P11 The question remains of what the Bank now seeks from this Court, when all the Bank's requests in the Petition have been fulfilled. In its supplemental briefing, the Bank now urges us to give an advisory opinion on the propriety of ex parte communications between a receiver and a judge.

P12 We fail to see how simply chiding a retired judge and former receiver for taking actions that no longer have any bearing on this case will provide effective relief for the Bank. The judge and receiver objected to by the Bank are no longer involved in the case, and the rehabilitation is successfully moving forward. The Bank has failed to prove that the pre-Petition ex parte communications or orders that resulted from these communications have any bearing on the current posture of the Bank of Saipan litigation or rehabilitation. Therefore, any decision issued by this Court on the matter would be completely abstract and not rooted in knowledge of the actual effect that such communications and orders have on the receivership as it now stands. It is consequently impossible for the Court to craft a remedy here when there is no specific harm which the Bank is currently suffering.

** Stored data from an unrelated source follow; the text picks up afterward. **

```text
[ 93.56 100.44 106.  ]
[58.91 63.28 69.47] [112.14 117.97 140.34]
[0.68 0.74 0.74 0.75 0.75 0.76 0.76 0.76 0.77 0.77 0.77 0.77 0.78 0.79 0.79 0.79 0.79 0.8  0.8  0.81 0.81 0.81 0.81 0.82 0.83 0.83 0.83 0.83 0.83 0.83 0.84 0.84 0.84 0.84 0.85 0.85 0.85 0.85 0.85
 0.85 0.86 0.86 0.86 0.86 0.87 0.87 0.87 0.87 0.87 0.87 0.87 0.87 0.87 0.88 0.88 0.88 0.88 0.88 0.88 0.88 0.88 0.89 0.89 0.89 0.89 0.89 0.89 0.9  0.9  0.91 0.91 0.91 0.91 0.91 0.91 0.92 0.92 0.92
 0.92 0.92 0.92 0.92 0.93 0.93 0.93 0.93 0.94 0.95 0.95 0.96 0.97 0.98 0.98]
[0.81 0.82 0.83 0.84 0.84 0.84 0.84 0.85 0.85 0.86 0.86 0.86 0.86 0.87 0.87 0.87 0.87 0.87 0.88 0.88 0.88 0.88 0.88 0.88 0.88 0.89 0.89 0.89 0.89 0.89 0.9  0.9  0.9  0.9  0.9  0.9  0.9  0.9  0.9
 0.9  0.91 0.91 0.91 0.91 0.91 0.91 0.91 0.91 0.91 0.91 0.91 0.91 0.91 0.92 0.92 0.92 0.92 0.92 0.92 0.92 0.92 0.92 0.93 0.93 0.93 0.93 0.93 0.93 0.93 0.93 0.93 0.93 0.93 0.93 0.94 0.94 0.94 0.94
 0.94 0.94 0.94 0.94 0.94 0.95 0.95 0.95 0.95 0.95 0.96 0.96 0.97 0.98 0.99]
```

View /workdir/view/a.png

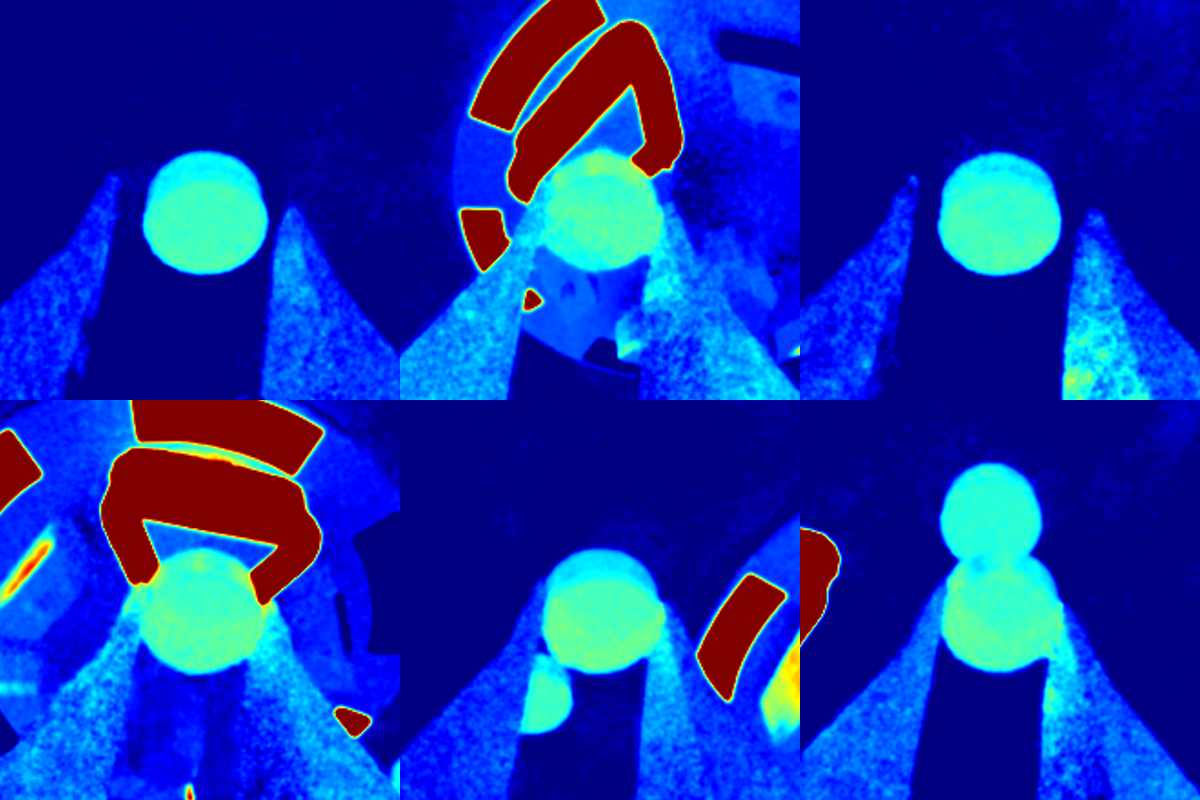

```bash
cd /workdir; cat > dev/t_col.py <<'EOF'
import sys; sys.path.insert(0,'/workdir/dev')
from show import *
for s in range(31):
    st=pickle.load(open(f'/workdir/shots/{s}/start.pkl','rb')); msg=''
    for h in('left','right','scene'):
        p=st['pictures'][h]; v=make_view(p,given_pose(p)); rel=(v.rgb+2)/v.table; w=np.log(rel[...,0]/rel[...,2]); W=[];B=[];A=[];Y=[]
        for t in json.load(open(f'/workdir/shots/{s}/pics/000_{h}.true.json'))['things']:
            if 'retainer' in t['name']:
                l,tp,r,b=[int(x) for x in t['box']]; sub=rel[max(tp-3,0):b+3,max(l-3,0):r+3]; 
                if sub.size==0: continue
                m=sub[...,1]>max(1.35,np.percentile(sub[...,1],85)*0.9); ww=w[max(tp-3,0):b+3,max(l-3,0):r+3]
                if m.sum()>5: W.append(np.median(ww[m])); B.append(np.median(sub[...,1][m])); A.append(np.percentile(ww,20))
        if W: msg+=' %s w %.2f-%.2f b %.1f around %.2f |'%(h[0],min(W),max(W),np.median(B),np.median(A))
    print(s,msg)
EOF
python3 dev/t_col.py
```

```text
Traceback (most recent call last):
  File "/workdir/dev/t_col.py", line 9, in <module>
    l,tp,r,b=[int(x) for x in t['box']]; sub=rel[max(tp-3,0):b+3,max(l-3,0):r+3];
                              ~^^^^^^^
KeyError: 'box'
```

P13 The present situation meets the first prong of the "capable of repetition yet evading review" test outlined in In re Seman, namely, that the litigation affects the public interest. However, the Bank has not shown that the second prong of the test is met. That is, the Bank has pointed to no reason why similar issues arising in the future would likewise become moot before the Court can make a determination. If these issues arise again, it is not likely that the Court will be prevented from addressing the issues on the basis of mootness. The only reason mootness prevents our consideration in the present situation is because the parties voluntarily stayed the proceedings for nine months, during which time, wholesale changes in every aspect of the case relevant to this Petition took place, including the installation of a new judge; a new receiver, and new procedures for communication between the judge and the receiver. There is nothing inherent in the issues presented that makes it likely that the issues will become moot before we are able to consider them. The stay and subsequent change in circumstances that occurred in this case is unique to the present case only. If these issues arise in the future, we can consider them at that time and make a determination that has an actual effect on the parties. Therefore, the "capable of repetition yet evading review" exception does not apply here.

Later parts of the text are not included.